Nick_A wrote: Sun Jan 05, 2020 4:24 am Uwot
I am open to absolutely anything that isn't flatly refuted by experimental facts.
You must then be open to the division of universal structure described by Plato.
I take it you mean only the epistemic structure illustrated by the Analogy of the Divided Line, rather than the structure of the universe he describes in the Timeaus, which open as I am, is complete bollocks. But yeah, with a bit of license I can go along with the divided line. I am also open to the possibility that it is not the case; that is what being open entails.
Nick_A wrote: Sun Jan 05, 2020 4:24 amYou must be open to the visible level below the sun which science can measure and the intelligible level above the divided line available to us by noesis even though we cannot necessarily prove it by science.

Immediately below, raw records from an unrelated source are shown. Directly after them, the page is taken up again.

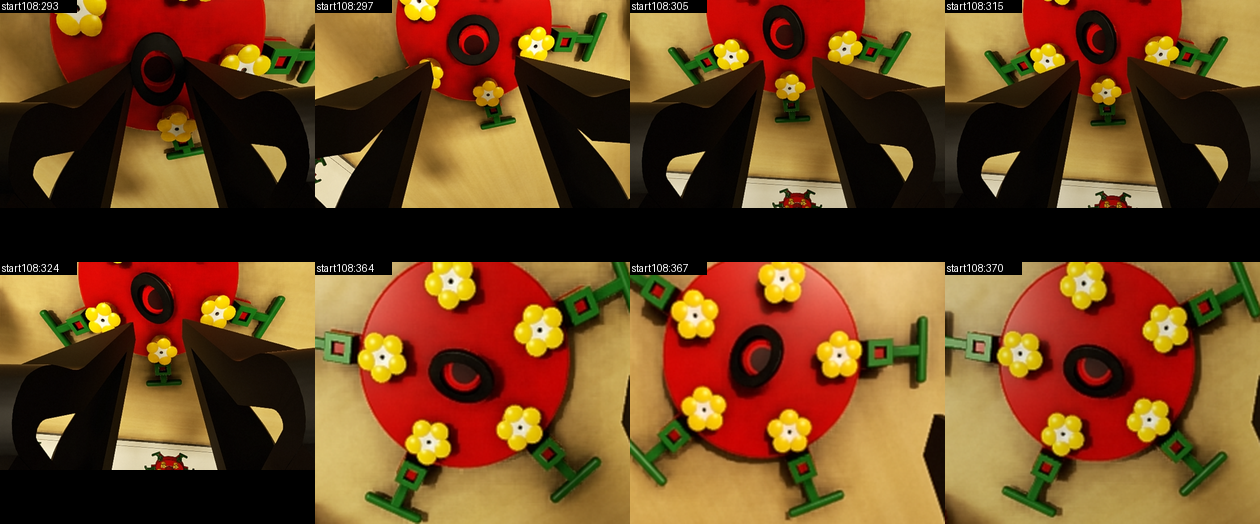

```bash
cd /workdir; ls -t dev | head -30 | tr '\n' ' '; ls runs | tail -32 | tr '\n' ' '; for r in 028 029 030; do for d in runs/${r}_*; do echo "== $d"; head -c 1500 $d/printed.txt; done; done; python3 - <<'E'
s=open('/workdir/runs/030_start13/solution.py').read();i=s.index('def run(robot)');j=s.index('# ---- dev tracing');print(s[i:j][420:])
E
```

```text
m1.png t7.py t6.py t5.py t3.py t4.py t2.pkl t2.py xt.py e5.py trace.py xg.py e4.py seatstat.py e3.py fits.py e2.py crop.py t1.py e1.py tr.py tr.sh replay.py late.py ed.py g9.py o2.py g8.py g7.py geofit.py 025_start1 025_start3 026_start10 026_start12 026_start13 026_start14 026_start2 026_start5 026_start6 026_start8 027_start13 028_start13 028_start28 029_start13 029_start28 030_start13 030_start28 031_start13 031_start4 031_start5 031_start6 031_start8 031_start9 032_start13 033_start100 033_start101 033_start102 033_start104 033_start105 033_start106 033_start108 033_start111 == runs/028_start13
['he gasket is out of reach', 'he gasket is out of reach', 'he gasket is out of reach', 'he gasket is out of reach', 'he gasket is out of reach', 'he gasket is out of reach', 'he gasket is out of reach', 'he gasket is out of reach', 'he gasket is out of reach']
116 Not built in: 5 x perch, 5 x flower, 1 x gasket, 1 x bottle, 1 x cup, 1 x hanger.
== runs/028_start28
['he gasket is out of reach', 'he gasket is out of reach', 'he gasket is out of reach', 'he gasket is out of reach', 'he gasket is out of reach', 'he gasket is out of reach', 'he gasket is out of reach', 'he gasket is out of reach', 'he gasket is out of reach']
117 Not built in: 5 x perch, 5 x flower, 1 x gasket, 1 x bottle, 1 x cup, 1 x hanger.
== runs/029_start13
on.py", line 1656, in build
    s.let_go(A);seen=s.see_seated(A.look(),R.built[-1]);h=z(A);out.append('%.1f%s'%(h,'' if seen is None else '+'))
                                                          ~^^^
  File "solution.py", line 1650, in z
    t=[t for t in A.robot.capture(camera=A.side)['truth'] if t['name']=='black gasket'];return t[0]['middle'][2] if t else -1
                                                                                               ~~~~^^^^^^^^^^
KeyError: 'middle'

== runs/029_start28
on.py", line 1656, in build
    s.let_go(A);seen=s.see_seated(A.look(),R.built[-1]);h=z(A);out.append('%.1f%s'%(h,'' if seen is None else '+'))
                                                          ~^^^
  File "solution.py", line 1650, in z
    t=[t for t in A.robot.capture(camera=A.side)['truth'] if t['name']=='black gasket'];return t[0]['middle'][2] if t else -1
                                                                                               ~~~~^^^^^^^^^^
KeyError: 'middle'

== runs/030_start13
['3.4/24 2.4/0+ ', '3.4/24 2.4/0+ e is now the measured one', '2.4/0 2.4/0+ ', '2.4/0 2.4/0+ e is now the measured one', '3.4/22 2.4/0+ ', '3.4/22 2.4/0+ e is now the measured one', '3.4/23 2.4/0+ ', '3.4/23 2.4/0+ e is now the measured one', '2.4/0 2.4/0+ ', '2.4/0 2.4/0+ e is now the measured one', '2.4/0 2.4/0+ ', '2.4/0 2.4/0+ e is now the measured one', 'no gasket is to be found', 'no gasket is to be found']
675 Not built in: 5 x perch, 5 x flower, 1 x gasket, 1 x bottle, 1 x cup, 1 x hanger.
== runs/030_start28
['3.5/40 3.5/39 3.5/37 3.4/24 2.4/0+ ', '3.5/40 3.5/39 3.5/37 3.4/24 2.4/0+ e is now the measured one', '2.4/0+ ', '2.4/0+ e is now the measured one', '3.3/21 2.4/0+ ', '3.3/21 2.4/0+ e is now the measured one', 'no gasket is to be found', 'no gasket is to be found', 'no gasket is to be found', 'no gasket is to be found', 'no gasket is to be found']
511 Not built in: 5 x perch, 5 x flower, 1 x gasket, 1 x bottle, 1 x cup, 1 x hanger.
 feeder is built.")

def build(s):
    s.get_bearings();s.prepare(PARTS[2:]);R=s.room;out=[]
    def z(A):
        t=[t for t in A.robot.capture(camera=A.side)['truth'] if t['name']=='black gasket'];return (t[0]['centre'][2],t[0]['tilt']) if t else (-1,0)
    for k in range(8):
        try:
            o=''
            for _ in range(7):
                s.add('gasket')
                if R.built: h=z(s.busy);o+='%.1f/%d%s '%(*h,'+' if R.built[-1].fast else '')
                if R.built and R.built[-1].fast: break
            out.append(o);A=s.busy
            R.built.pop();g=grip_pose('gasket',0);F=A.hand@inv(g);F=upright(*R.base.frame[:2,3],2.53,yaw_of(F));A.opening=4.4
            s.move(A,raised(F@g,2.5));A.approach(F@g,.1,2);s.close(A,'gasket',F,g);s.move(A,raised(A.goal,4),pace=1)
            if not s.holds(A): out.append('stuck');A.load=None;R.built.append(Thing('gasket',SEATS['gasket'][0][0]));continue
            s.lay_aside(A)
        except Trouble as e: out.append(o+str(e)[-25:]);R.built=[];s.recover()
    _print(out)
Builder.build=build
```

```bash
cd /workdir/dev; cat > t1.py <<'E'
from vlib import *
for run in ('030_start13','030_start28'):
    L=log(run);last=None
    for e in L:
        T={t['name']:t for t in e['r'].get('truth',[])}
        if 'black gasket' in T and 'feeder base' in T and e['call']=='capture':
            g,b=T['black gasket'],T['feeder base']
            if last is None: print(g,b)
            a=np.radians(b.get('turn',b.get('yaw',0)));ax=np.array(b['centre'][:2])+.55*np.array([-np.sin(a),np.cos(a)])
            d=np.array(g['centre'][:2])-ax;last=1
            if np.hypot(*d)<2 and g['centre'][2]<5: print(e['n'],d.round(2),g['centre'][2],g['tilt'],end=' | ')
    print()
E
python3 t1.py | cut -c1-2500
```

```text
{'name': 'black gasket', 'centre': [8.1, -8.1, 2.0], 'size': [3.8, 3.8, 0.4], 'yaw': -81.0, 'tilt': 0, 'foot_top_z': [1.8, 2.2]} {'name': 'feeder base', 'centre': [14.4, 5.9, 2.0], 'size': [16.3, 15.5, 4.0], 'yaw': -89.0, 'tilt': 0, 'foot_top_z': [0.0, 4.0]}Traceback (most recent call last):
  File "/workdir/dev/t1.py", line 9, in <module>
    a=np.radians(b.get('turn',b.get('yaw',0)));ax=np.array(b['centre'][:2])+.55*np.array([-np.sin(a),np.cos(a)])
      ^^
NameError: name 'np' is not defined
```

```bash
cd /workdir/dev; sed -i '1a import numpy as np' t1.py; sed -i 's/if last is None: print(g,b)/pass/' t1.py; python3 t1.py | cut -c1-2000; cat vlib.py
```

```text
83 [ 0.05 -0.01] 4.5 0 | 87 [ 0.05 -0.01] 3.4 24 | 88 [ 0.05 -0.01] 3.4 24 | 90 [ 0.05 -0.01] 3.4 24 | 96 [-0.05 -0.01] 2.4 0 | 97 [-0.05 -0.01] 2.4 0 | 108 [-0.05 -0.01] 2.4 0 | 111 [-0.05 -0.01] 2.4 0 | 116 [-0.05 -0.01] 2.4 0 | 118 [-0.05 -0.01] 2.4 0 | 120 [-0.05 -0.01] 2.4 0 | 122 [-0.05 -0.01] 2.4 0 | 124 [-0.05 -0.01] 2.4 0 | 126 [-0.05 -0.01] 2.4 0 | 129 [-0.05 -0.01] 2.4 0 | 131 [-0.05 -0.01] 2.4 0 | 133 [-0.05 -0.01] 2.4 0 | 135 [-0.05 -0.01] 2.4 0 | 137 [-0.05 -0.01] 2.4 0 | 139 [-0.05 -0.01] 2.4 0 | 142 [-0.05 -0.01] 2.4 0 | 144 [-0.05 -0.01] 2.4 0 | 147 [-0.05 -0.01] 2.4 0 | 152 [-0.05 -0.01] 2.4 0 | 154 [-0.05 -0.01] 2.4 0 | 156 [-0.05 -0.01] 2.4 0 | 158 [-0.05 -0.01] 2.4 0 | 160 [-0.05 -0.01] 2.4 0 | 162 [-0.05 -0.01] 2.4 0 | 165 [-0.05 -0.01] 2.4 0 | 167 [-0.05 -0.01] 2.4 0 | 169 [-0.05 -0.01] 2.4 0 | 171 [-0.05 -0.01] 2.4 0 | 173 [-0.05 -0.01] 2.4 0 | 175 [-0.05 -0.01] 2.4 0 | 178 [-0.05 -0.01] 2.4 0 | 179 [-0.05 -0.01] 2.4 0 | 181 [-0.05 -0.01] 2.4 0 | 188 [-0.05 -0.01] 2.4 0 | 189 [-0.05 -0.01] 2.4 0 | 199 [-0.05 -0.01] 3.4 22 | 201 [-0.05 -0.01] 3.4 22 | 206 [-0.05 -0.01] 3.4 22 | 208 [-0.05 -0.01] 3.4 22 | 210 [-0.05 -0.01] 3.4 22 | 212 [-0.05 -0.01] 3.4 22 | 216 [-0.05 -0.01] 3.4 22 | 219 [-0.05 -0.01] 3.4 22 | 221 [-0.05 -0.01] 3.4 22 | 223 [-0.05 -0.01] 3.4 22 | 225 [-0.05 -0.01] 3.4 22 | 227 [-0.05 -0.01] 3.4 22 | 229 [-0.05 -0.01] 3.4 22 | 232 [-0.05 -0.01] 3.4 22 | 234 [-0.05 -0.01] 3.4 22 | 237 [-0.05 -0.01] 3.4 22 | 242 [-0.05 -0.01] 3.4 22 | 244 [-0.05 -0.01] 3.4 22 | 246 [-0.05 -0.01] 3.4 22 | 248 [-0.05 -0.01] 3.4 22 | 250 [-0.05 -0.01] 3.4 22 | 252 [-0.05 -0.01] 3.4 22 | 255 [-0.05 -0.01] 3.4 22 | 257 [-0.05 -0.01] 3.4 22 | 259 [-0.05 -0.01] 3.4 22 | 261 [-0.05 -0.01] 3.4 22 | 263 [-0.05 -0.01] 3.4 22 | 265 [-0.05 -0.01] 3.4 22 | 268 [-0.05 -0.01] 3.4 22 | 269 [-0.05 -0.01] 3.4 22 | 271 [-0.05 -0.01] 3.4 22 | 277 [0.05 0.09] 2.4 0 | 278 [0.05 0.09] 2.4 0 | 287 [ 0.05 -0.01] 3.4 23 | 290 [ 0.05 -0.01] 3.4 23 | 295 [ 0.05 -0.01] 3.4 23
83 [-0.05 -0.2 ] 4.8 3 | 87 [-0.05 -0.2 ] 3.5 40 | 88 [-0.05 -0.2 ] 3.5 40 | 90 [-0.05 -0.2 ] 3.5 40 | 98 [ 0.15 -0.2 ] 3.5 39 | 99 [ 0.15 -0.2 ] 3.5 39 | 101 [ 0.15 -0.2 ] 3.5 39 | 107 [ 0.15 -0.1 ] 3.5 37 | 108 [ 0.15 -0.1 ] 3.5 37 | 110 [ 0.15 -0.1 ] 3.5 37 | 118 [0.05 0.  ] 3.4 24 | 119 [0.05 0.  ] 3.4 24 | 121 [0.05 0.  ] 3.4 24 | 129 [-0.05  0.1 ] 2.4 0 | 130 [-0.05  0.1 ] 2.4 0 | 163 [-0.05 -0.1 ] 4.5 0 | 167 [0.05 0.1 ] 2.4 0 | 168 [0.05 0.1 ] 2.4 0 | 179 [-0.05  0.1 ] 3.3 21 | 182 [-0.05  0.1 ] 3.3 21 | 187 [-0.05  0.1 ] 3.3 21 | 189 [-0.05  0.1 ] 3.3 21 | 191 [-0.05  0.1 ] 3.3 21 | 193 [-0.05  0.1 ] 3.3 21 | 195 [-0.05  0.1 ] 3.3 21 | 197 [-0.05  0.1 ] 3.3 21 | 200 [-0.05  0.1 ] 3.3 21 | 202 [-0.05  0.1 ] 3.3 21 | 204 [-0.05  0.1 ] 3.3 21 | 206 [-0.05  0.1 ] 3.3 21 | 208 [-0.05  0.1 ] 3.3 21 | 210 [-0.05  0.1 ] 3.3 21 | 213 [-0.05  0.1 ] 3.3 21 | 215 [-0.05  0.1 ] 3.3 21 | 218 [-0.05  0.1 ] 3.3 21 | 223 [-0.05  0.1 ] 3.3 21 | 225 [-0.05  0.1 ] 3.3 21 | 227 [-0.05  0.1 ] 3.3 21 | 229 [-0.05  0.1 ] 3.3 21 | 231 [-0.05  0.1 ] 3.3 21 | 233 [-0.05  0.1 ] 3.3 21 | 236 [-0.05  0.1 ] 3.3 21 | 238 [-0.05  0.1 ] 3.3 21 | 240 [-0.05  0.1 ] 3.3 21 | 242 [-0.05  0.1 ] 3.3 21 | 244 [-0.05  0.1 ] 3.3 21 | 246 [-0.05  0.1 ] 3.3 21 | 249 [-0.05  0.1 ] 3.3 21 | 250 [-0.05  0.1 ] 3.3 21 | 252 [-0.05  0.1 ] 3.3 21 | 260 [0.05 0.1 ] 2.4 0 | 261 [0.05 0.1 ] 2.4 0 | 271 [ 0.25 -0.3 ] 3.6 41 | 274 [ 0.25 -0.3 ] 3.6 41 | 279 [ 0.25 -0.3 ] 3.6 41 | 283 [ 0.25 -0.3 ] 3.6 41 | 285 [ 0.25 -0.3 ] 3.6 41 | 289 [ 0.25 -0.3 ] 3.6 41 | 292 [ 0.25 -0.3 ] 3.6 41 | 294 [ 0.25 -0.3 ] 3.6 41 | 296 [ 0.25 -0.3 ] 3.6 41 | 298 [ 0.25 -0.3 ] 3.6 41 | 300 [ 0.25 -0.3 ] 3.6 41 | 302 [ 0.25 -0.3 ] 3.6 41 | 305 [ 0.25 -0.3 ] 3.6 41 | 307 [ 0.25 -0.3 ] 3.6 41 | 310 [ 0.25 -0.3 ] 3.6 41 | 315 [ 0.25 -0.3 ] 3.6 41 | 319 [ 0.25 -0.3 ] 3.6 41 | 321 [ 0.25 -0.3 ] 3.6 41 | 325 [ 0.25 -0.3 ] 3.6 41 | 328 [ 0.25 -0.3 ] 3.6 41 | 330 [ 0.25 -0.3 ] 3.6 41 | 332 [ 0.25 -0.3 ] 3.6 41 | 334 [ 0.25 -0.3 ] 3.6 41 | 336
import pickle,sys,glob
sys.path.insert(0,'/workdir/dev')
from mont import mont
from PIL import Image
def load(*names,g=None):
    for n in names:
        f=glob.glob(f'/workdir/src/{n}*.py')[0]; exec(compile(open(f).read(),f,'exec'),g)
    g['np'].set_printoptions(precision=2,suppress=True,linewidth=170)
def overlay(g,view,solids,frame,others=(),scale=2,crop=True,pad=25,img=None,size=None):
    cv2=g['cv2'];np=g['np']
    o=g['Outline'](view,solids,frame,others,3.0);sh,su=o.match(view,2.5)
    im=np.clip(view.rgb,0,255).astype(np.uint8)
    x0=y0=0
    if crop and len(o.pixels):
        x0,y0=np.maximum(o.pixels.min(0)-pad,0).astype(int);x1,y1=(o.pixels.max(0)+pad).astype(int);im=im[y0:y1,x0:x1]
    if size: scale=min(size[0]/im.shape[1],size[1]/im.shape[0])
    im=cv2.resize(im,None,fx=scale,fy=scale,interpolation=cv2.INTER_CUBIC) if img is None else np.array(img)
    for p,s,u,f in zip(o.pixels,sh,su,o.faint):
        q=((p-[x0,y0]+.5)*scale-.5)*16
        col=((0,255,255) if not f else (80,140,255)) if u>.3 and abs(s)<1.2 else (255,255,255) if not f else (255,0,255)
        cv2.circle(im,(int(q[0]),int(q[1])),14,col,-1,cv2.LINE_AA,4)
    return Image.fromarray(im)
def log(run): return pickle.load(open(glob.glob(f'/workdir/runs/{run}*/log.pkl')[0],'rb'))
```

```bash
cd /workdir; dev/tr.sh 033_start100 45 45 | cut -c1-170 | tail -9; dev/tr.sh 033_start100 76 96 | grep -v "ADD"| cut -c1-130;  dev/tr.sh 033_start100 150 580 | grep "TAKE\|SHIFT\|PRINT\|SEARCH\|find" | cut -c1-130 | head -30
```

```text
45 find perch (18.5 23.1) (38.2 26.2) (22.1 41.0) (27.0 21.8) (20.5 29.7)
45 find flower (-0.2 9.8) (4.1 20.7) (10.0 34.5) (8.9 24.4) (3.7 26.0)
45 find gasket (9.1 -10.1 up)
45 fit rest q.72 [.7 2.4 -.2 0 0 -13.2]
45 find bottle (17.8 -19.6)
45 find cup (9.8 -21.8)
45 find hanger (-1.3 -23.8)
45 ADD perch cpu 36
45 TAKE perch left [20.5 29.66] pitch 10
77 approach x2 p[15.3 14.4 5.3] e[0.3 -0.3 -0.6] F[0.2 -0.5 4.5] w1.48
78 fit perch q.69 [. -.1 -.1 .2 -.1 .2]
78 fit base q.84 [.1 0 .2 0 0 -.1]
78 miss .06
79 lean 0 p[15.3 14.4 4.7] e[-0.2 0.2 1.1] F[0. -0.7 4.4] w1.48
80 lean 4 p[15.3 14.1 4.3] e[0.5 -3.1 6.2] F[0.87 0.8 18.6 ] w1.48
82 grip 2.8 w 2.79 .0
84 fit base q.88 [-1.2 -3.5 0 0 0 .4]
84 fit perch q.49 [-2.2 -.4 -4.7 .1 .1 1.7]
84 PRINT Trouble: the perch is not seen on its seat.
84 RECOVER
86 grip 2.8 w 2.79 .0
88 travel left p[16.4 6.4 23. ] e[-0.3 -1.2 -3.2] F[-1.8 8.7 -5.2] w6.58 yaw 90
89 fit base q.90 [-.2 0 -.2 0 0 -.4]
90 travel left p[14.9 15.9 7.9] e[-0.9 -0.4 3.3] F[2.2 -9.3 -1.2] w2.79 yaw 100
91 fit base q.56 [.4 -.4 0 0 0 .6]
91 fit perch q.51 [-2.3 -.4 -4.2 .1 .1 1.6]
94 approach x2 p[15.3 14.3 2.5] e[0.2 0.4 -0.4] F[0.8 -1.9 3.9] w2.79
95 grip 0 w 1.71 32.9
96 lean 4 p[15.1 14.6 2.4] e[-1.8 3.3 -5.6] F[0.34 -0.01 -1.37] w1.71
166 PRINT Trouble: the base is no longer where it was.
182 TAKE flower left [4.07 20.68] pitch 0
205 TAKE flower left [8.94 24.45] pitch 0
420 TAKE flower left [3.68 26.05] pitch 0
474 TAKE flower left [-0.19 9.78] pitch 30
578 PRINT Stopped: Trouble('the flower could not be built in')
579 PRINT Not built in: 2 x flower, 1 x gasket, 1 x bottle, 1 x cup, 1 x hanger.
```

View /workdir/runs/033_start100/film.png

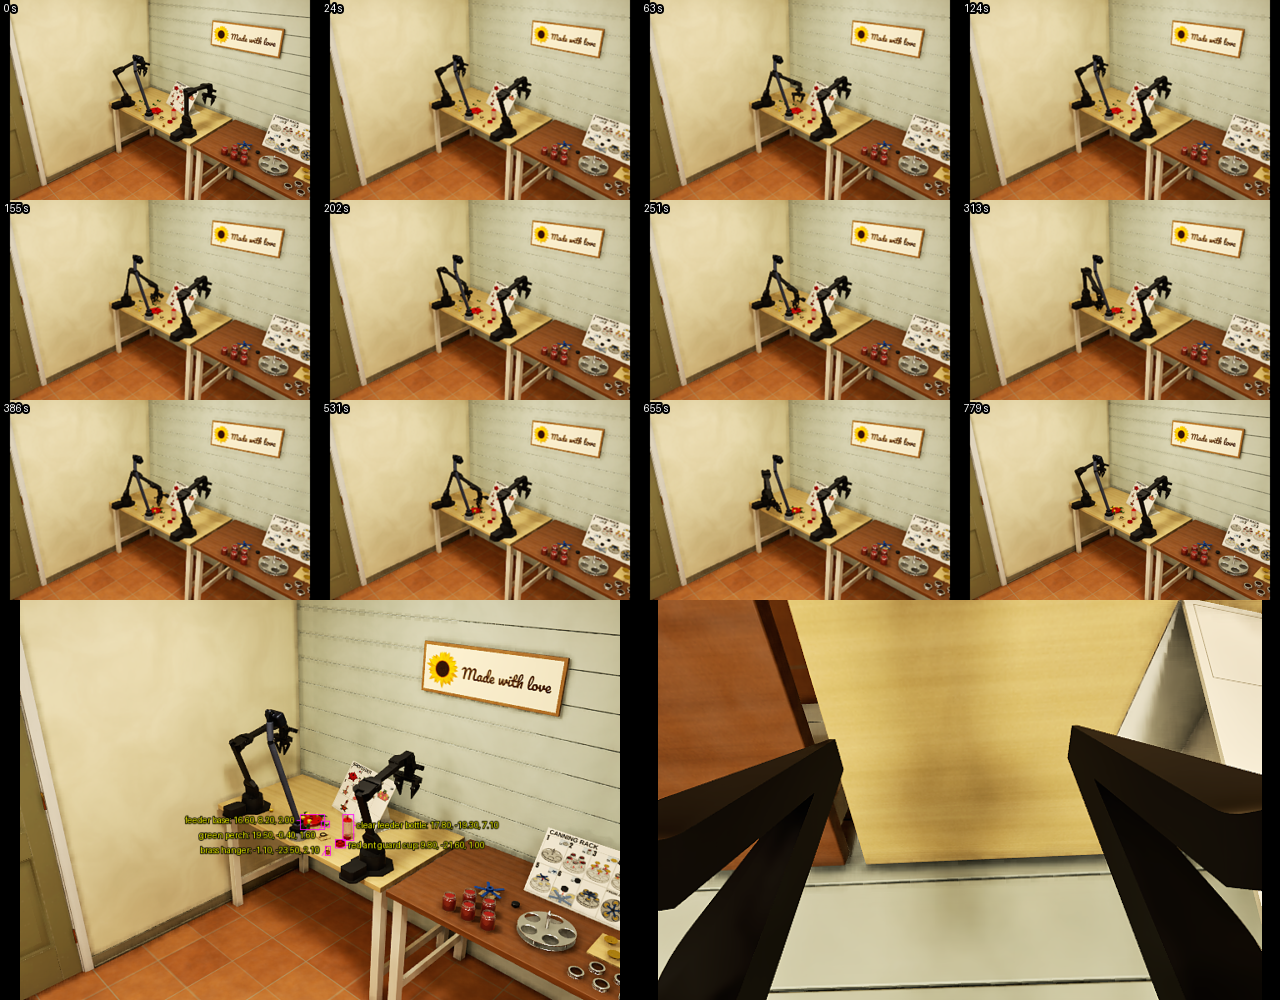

Science isn't committed to proof, if anything that's logic and mathematics. Instead, science is in effect a bunch of tools that work for a particular application, or they don't. The reason being that science cannot prove that any particular tool will work in every future instance that it is applied to. That's just basic underdetermination. That we cannot prove the things we can see makes it very difficult to accept that we can prove things we can't see, Plato's Form of the Good being the case in point. Those who claim to apprehend The Good may be correct, but it's a philosophically vacuous claim if it cannot be communicated and I'm sure someone better versed in neuroscience could offer descriptions of The Good as simply a particular brain state that has no existence outside of the head. Being open, I'm open to all possibilities, but the advantage that neuroscience has is that they can map and demonstrate those brain states, whereas believers in The Good can only point to their emotional responses.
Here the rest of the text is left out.